Prace nad nową ustawą dotyczącą OZE opóźniają się. W ostatnich dniach Ministerstwo Gospodarki zapowiedziało poprawki do projektu. Mają one obejmować m.in. zrezygnowanie ze wspierania przez państwo dużych elektrowni wodnych, jak również modyfikacji planu zwiększenia udziału OZE w sektorze energetycznym – czego wymaga UE. W przypadku dalszej zwłoki z uchwaleniem stosownej ustawy Polsce grożą sankcje unijne.
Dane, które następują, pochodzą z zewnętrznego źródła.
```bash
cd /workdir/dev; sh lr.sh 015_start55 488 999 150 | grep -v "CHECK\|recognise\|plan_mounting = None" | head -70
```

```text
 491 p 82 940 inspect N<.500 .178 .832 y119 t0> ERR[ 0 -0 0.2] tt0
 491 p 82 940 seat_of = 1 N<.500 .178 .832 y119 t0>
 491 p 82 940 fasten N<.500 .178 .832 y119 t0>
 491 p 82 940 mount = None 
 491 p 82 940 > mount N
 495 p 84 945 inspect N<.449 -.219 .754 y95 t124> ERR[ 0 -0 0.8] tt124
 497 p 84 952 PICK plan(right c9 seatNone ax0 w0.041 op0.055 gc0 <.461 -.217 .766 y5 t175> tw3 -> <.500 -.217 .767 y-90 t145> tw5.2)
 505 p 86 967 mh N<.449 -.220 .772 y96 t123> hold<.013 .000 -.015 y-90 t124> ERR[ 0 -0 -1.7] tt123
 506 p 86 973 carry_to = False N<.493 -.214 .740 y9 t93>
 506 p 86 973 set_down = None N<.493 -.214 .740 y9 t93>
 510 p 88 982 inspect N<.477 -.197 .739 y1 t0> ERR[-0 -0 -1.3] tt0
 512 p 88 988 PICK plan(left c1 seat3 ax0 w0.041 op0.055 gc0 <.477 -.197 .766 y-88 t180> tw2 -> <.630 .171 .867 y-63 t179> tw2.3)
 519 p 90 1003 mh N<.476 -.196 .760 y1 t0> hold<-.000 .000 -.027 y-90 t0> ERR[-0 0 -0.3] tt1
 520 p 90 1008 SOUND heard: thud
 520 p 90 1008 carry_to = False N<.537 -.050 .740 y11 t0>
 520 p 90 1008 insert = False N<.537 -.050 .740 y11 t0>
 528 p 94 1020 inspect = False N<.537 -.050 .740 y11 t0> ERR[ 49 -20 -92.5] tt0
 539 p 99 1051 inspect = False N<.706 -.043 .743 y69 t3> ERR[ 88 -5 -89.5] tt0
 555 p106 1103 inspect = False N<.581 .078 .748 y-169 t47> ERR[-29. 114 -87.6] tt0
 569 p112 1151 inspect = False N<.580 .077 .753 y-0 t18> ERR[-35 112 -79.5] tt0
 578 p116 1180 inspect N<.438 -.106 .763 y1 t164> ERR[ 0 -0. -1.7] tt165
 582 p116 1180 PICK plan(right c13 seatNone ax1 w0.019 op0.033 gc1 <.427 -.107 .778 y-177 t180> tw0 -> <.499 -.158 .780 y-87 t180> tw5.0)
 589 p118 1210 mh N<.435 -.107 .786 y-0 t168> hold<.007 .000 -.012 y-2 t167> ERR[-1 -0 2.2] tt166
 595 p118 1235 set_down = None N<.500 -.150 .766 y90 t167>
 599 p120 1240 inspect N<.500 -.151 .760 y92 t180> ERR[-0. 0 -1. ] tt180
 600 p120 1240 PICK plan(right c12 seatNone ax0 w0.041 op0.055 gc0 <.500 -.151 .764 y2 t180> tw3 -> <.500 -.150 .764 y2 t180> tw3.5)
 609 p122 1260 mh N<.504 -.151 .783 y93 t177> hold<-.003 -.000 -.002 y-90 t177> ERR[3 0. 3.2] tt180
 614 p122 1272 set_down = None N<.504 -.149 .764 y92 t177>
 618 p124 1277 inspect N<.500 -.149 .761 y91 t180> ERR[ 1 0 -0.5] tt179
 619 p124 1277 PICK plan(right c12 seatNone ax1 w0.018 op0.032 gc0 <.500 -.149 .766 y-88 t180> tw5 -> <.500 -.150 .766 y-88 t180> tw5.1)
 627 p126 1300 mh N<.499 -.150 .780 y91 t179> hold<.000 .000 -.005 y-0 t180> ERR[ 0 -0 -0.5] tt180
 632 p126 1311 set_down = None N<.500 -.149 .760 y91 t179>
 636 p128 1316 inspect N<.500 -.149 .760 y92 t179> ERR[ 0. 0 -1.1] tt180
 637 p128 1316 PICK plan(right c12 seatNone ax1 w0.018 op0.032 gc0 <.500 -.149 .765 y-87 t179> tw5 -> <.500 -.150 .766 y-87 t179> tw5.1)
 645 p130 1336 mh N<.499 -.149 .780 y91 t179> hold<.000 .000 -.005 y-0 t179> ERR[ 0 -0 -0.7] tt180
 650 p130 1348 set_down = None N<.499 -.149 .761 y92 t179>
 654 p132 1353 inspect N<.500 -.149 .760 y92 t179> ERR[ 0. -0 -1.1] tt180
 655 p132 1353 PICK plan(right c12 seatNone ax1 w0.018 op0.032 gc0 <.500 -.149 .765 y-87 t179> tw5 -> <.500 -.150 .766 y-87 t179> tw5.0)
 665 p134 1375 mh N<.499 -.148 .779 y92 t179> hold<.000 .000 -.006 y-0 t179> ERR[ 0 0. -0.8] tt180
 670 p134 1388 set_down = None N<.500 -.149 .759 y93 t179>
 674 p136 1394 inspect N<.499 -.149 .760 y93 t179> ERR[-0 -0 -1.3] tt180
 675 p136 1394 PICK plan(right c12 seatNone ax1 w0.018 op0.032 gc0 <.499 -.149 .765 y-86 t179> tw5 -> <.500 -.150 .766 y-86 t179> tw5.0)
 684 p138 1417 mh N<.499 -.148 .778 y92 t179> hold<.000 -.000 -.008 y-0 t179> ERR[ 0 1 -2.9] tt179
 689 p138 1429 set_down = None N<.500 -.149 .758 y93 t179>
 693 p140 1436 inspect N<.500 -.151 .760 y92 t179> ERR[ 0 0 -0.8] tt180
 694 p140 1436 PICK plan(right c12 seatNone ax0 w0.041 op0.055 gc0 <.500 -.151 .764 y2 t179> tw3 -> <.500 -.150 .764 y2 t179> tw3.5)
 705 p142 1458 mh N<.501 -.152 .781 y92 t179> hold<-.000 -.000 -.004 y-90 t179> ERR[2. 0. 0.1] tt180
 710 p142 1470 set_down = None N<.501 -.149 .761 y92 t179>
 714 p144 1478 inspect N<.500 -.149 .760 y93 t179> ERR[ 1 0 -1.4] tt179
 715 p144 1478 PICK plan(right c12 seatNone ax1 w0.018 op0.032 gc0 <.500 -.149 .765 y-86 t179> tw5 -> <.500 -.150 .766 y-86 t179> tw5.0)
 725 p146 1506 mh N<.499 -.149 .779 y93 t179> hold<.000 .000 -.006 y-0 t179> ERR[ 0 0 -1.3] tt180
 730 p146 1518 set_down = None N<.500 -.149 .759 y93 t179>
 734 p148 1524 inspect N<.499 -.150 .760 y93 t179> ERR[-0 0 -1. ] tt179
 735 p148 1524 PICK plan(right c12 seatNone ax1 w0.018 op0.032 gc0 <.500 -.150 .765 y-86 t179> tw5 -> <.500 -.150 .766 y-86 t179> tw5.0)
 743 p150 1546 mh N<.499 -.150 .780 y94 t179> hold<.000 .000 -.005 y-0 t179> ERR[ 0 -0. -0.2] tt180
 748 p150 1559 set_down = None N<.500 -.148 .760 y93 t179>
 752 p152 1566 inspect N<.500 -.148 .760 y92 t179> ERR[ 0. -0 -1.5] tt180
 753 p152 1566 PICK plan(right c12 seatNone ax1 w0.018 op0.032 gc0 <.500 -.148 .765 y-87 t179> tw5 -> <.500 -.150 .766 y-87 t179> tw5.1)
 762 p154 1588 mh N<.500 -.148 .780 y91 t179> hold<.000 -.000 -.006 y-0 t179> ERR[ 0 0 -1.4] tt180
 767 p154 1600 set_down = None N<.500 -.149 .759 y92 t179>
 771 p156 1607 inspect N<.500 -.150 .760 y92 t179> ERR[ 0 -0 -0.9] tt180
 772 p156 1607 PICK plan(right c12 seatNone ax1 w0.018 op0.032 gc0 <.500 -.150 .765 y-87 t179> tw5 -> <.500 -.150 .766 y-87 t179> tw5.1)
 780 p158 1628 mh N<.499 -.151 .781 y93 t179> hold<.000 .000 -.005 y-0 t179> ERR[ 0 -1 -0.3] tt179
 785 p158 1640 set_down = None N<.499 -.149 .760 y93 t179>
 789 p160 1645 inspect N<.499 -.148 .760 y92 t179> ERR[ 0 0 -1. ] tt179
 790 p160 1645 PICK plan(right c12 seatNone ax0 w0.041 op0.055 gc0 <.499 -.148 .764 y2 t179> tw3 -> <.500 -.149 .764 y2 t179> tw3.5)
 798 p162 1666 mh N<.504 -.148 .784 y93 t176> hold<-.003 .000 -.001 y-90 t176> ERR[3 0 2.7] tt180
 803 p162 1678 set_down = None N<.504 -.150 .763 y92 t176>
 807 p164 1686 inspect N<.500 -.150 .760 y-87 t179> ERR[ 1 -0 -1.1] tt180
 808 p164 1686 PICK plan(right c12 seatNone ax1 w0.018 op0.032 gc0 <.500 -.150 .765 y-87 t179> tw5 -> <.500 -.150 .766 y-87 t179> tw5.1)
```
Zdaniem Łukasza Dziekońskiego, wartość inwestycji w sektor wiatrowy w ciągu najbliższych 5-8 lat może wynieść 5-6 mld złotych. Inwestorów zachęca wysoka stopa zwrotu, którą mogą uzyskać inwestując w OZE, tymczasem na rynku panuje duże zamieszanie związane z brakiem ustawy o OZE.
– Jeżeli popatrzymy na historyczną stopę zwrotu takich inwestycji, głównie w Europie Zachodniej, w Niemczech, ale też na rynku polskim, jest to dość stabilna, rentowna inwestycja. Myślę, że stopy zwrotu w przypadku takich inwestycji efektywnie realizują się na poziomie 15 proc. w skali roku – twierdzi rozmówca Newserii.
Inwestorzy polubili zielone technologie
Stopy zwrotu z inwestycji w odnawialne źródła energii sięgają 15 proc. w skali roku twierdzi Łukasz Dziekoński z zarządu Marguerite Fund. OZE przyciągają coraz więcej inwestorów z sektora finansowego. W branżę zielonej energii wchodzą nowi gracze, w tym fundusze infrastrukturalne i emerytalne. Barierą w rozwoju tych inwestycji jest wciąż jednak brak uregulowań prawnych sytuacji OZE.